4.10 Het voorgaande leidt tot de conclusie dat de vordering van Consument in haar geheel moet worden afgewezen.
4.11 Ten slotte merkt de Commissie op dat het handelen van Aangeslotene in deze zaak geen aanbeveling verdient, in die zin dat zij een adviesrelatie is aangegaan, doch vervolgens geruime tijd op grond van een volmacht van Consument effectentransacties heeft verricht, hetgeen met het karakter van een adviesrelatie onverenigbaar is, maar wel bij een relatie van vermogensbeheer past. In zoverre is de klacht van Consument gegrond, ook al heeft dit handelen geen voor vergoeding in aanmerking komende schade veroorzaakt.

5. Beslissing

De Commissie wijst, als bindend advies, de vordering af.

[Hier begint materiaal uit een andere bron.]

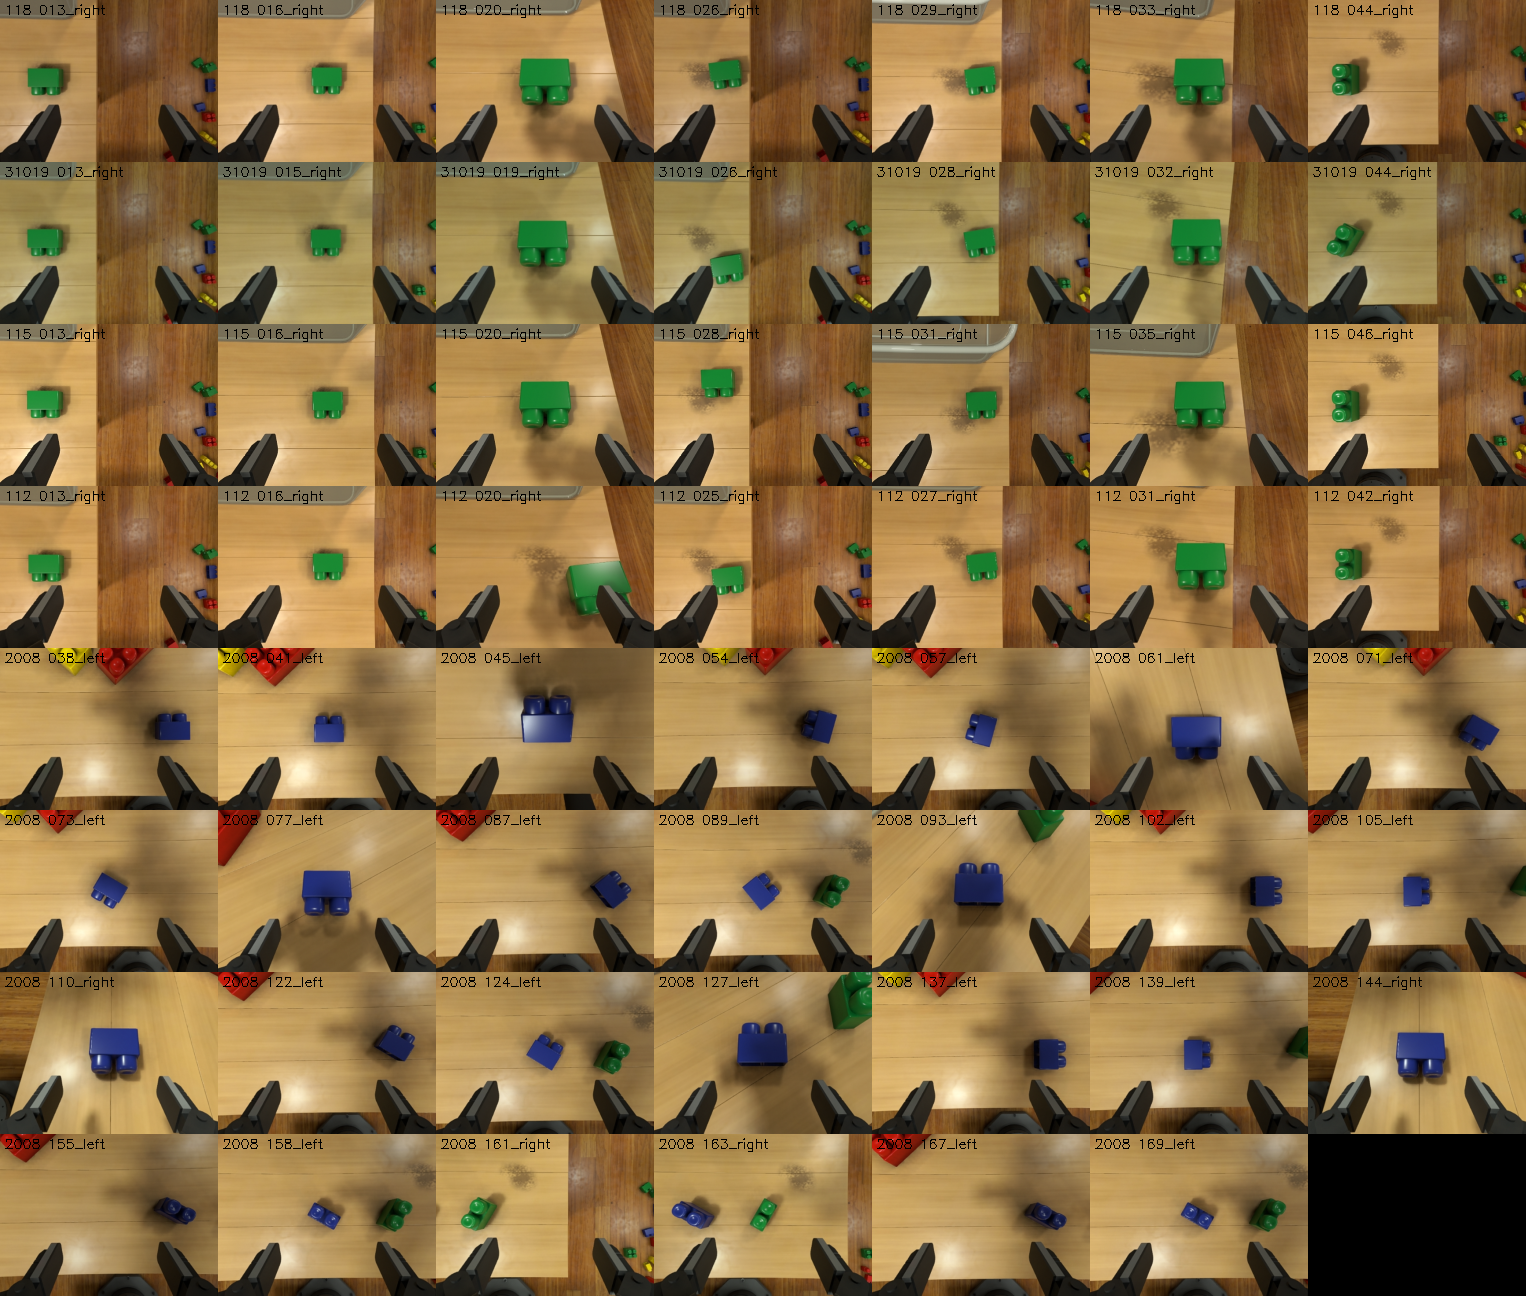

In artikel 5 van het Reglement van de Commissie van Beroep Financiële Dienstverlening is bepaald in welke gevallen beroep openstaat van beslissingen van de Geschillencommissie Financiële Dienstverlening bij de Commissie van Beroep Financiële Dienstverlening. Daarbij geldt een termijn van zes weken na verzending van deze uitspraak.